CBP22, a Novel Bacteriocin Isolated from Clostridium butyricum ZJU-F1, Protects against LPS-Induced Intestinal Injury through Maintaining the Tight Junction Complex

Abstract

A novel bacteriocin secreted by Clostridium butyricum ZJU-F1 was isolated using ammonium sulfate fractionation, cation exchange chromatography, affinity chromatography, and reverse-phase high-performance liquid chromatography (RP-HPLC). The bacteriocin, named CBP22, contained 22 amino acids with the sequence PSAWQITKCAGSIAWALGSGIF. Analysis of its structure and physicochemical properties indicated that CBP22 had a molecular weight of 2264.63 Da and a +1 net charge. CBP22 showed activity against E. col K88, E. coli ATCC25922, and S. aureus ATCC26923. The effects and potential mechanisms of bacteriocin CBP22 on the innate immune response were investigated with a lipopolysaccharide- (LPS-) induced mouse model. The results showed that pretreatment with CBP22 prevented LPS-induced impairment in epithelial tissues and significantly reduced serum levels of IgG, IgA, IgM, TNF-α, and sIgA. Moreover, CBP22 treatment increased the expression of the zonula occludens and reduced permeability as well as apoptosis in the jejunum in LPS-treated mice. In summary, CBP22 inhibits the intestinal injury and prevents the gut barrier dysfunction induced by LPS, suggesting the potential use of CBP22 for treating intestinal damage.

Figure 1

Experimental design and scheme of animal treatments.

Figure 2

Isolation and identification of CBP22. (a) Cation exchange chromatography of the supernatant from C. butyricum culture medium at a wavelength of 215 nm and SDS-PAGE analysis.
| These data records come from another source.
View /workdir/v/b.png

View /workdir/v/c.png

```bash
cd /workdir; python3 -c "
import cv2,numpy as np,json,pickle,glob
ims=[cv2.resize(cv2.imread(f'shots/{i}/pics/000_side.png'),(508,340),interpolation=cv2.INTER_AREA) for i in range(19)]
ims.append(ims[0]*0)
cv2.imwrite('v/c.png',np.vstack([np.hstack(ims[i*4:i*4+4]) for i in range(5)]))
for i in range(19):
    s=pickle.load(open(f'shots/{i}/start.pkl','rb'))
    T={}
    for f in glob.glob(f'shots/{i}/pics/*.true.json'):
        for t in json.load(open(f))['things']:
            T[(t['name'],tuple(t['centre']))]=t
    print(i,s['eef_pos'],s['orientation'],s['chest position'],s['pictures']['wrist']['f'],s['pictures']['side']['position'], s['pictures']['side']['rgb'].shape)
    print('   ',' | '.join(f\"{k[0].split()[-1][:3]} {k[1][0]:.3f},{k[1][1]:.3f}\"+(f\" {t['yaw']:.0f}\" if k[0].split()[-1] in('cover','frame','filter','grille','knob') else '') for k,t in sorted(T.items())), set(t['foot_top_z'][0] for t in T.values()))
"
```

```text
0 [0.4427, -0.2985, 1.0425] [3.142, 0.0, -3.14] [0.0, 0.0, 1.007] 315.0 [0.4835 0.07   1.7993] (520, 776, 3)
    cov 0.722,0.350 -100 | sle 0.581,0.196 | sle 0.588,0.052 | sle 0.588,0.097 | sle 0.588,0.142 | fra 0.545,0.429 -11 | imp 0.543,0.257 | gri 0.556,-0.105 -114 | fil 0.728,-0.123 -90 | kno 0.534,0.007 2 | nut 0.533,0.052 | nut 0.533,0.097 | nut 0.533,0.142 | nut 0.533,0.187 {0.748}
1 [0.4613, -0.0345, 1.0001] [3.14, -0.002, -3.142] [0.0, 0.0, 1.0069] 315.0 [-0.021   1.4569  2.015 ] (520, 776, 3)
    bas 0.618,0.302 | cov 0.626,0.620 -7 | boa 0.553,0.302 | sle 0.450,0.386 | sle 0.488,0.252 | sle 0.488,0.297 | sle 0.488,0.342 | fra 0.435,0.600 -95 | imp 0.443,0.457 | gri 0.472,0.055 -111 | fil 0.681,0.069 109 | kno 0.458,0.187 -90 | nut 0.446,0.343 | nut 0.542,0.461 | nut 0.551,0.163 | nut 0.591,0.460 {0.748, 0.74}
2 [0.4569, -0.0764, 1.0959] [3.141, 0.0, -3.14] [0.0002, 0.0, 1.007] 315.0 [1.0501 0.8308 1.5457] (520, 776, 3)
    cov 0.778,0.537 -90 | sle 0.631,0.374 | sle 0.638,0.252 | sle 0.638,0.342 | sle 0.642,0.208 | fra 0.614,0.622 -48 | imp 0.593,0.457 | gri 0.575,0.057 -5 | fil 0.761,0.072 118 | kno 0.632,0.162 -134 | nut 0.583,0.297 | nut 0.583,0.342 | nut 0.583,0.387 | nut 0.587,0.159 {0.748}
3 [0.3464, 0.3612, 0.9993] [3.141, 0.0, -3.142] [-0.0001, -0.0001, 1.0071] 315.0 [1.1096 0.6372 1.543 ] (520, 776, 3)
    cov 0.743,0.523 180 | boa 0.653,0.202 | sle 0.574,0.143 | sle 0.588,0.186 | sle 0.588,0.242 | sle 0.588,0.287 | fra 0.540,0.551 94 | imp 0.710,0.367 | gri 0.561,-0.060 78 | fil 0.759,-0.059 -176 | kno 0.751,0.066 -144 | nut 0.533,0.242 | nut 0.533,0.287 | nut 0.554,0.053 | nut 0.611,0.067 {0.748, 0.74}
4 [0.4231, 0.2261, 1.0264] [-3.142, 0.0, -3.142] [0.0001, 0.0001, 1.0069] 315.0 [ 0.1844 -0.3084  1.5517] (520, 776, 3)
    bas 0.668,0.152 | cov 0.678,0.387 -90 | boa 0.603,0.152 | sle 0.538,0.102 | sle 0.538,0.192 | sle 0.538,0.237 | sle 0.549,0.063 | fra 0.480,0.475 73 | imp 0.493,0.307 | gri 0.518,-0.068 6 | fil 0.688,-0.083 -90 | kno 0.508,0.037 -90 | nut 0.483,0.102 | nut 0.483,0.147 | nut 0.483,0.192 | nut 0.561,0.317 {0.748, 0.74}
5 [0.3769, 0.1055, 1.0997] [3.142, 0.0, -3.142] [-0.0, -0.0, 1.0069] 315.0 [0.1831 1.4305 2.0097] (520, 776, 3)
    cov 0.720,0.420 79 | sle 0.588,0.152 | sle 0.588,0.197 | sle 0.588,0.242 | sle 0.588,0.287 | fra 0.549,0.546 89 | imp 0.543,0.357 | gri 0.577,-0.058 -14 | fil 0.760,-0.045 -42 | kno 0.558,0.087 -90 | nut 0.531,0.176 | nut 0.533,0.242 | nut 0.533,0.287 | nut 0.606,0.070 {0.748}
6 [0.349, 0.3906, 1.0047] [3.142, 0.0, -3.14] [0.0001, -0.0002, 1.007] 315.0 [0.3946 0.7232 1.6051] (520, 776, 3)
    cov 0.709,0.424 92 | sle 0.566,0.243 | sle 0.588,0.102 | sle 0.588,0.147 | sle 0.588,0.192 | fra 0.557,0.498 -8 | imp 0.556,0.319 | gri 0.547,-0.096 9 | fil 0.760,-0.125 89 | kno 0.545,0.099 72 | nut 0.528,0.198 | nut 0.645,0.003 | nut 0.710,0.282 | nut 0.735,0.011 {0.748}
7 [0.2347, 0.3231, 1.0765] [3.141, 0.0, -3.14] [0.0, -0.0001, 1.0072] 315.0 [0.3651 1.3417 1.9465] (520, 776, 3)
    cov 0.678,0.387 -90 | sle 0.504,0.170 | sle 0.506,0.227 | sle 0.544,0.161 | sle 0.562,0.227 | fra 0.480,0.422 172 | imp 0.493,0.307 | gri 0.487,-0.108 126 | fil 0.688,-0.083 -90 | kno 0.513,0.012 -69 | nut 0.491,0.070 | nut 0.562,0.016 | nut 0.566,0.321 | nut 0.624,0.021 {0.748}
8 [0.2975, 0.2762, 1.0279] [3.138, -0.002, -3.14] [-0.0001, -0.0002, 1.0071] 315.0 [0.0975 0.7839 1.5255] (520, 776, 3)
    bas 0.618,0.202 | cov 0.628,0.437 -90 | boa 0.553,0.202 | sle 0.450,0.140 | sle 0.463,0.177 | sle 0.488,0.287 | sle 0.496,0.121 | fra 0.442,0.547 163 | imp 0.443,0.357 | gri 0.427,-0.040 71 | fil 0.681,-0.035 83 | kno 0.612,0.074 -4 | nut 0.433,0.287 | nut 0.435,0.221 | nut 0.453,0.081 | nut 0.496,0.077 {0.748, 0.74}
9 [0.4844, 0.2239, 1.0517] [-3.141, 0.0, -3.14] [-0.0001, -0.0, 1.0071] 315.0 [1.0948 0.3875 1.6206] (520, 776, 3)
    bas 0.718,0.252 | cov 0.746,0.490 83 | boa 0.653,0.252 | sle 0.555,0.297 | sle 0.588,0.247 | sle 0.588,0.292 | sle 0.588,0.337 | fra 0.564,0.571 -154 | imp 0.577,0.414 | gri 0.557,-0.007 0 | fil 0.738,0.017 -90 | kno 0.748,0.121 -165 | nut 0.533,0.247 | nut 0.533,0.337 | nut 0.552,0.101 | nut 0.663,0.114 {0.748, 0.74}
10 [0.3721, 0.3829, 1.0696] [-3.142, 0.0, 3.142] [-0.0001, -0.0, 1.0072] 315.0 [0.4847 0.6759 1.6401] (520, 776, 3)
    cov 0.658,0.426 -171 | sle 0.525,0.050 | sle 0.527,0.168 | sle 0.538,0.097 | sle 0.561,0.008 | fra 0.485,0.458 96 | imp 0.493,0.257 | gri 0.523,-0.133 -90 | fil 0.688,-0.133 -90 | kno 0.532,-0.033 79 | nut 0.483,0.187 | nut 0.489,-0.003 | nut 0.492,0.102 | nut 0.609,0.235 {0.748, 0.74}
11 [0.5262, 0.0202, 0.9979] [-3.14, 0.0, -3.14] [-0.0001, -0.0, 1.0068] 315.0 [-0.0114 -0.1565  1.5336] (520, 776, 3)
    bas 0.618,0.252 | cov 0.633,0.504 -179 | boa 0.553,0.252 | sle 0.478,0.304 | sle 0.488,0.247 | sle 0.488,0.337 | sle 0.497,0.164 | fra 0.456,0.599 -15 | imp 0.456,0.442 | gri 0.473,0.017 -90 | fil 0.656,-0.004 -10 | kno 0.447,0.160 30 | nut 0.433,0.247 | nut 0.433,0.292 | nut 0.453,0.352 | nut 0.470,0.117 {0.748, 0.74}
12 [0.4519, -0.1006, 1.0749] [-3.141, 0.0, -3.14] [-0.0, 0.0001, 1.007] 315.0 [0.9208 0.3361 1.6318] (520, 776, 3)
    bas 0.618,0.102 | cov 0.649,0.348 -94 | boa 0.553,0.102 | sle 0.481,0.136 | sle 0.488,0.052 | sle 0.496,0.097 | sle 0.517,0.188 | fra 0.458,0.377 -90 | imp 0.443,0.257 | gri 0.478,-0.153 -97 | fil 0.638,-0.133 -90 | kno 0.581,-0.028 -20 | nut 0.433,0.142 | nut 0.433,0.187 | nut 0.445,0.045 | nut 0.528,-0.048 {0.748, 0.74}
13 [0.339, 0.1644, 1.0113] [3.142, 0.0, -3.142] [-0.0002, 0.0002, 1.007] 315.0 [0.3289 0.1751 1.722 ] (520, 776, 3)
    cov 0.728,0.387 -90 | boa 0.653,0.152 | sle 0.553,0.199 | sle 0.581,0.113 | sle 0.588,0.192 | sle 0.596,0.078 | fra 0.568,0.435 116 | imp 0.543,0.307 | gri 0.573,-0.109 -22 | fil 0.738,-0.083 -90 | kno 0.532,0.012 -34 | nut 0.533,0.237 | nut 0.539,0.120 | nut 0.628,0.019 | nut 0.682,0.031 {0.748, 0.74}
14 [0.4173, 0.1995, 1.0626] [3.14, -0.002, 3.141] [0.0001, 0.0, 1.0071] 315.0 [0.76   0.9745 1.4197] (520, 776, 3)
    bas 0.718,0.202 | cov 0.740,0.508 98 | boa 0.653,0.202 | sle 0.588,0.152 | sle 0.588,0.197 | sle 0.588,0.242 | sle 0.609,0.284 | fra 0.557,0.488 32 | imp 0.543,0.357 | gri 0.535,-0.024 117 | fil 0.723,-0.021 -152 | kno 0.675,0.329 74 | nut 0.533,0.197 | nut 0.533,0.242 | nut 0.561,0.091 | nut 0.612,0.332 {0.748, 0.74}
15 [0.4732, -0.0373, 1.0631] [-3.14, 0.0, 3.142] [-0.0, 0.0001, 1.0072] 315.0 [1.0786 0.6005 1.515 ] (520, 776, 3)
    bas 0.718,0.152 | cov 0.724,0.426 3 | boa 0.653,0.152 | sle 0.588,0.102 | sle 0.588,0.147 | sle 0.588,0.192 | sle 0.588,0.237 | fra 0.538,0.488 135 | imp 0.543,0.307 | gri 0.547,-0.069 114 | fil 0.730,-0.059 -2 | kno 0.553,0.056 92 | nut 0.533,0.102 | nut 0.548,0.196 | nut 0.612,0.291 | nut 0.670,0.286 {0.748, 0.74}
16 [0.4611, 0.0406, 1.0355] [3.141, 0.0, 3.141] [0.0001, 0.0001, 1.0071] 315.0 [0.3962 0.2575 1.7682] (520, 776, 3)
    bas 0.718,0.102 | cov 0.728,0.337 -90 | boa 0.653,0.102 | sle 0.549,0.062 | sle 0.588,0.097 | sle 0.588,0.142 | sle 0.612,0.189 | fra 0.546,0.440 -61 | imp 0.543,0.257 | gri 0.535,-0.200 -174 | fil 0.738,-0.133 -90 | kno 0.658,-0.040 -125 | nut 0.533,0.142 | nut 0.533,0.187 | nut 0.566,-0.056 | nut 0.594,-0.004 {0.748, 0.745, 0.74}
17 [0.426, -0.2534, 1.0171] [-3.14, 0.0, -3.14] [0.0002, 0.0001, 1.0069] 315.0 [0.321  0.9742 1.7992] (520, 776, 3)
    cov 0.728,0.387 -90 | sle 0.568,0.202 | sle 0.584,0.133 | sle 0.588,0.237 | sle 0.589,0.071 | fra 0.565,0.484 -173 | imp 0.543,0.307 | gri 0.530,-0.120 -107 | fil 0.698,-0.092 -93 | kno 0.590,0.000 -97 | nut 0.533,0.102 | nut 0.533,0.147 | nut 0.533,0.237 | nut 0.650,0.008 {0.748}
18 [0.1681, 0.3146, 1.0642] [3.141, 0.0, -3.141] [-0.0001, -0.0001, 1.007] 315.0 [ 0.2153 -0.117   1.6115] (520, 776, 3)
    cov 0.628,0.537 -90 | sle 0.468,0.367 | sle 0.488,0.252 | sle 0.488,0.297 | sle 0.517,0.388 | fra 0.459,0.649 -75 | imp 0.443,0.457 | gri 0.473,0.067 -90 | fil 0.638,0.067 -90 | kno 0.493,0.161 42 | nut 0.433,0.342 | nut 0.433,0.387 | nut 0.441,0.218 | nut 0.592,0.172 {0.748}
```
M: mark; lane 1: before purification; lane 2: after purification. (b) Affinity chromatography of products from (a) at a wavelength of 215 nm and SDS-PAGE analysis. M: mark; lane 1: before purification; lane 2: after purification. (c) Secondary structure prediction of CBP22. (d) Helical wheel plots of CBP22. (e) Hemolytic activity of CBP22 against porcine red blood cells. The hemoglobin release was monitored at 576 nm. The data are expressed as the mean ± SEM, n = 3 biological replicates; bars with different small capital letters are statistically different from one another.

Figure 3

The protective effects of CBP22 on jejunal morphology in mice treated with LPS. (a) H&E staining of the jejunal mucosa, scale bar = 100 μm. (b) Mucosal damage grading. (c) Villus heights in the jejunum. (d) Crypt depths in the jejunum. The data are expressed as the mean ± SEM, n = 10 biological replicates; bars with different small capital letters are statistically different from one another.

Figure 4

The effect of CBP22 on jejunum cell apoptosis in mice. (a) TUNEL staining of jejunal epithelial tissues, brown signals, scale bar = 50 μm. (b) Apoptosis index of jejunal epithelial cells. The data are expressed as the mean ± SEM, n = 10 biological replicates; bars with different small capital letters are statistically different from one another.

Figure 5

Effects of CBP22 on immune function in LPS-stimulated mice. (a–d) The concentration of IgA (a), IgG (b), IgM (c), and TNF-α (d) in serum. (e) Real-time PCR analysis of TNF-α mRNA expression in the jejunum. (f) Concentration of sIgA in the ileum. The q-PCR results are presented relative to those of GAPDH. The data are expressed as the mean ± SEM, n = 10 biological replicates; bars with different small capital letters are statistically different from one another.

Figure 6

The protective effects of CBP22 on the intestinal barrier. (a) Intestinal permeability is determined by serum FD4 concentration. (b–d) RT-PCR analysis. The mRNA expression of tight junctions and results are presented relative to those of GAPDH, (b) ZO-1, (c) ZO-2, (d) occludin, and (e) claudin-1. The data are expressed as the mean ± SEM, n = 10 biological replicates; bars with different small capital letters are statistically different from one another.